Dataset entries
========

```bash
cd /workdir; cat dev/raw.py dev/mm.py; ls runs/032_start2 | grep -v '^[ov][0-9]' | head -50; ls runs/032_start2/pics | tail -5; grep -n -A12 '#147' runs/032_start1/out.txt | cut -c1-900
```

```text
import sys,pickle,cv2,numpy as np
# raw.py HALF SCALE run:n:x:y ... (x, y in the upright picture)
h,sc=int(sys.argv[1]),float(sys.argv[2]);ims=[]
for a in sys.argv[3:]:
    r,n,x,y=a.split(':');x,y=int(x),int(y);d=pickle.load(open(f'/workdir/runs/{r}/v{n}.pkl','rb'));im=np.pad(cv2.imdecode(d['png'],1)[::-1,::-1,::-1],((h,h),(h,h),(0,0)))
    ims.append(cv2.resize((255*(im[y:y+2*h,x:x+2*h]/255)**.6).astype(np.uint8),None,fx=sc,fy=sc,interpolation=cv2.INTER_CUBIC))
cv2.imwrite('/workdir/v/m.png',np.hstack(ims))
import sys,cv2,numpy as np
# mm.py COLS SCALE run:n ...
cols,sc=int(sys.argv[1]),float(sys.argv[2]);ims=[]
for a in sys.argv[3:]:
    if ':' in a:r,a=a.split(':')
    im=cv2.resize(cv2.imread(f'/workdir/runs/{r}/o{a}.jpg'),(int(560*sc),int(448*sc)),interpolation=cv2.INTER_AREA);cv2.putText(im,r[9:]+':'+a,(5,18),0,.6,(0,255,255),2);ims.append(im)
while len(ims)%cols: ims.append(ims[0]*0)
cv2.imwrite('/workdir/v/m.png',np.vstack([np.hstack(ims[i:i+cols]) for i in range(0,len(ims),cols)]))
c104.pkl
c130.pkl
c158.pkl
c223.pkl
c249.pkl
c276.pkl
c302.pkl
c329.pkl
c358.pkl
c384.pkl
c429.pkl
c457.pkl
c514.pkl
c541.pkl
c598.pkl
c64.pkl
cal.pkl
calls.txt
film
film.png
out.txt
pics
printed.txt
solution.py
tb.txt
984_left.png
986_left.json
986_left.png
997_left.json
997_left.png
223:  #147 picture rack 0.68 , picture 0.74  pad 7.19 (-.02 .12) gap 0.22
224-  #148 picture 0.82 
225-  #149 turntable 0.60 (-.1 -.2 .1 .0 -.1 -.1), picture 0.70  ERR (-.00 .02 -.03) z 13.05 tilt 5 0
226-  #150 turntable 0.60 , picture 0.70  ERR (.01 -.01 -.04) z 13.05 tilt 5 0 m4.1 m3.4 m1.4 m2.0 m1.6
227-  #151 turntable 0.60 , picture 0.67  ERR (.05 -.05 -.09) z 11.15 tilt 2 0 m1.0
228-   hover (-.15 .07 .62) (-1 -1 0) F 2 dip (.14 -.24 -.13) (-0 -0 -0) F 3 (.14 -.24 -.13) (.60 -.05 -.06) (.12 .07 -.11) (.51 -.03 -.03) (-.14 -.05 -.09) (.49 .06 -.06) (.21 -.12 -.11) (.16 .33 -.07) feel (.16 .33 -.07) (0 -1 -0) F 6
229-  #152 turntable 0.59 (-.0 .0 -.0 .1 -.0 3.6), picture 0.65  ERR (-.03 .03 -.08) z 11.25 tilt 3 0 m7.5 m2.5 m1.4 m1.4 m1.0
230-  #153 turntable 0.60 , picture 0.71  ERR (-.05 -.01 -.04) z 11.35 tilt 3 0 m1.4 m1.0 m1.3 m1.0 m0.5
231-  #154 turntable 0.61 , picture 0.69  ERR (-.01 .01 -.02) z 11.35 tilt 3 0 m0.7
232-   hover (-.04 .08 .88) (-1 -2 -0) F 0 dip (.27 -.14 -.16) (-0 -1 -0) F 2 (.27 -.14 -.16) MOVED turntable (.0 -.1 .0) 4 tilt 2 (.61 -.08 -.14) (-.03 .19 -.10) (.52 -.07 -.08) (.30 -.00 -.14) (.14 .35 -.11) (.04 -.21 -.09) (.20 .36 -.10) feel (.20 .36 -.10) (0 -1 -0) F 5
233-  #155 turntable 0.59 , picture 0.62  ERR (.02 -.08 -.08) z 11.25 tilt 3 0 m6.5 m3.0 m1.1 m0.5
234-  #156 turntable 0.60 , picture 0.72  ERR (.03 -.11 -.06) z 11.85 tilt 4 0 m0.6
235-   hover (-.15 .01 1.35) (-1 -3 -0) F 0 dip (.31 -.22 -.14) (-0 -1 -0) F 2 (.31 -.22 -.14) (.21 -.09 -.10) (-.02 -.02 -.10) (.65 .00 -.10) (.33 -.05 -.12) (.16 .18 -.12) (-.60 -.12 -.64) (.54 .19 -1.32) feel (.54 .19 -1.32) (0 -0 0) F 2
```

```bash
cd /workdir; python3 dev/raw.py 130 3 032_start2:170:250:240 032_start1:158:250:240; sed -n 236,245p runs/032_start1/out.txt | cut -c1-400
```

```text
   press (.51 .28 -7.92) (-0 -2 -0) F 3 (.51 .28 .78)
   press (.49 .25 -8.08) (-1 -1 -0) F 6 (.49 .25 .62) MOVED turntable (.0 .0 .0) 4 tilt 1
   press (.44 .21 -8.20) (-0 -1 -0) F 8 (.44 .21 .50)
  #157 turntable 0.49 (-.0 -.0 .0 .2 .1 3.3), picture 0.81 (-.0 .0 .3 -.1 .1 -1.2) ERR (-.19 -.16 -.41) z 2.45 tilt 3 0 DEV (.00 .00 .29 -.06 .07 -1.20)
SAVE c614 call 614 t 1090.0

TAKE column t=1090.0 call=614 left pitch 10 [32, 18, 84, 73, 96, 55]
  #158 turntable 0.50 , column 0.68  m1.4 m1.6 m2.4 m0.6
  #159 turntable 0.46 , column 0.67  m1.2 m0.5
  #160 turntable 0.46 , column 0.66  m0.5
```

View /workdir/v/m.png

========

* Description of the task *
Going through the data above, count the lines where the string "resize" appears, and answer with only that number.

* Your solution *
2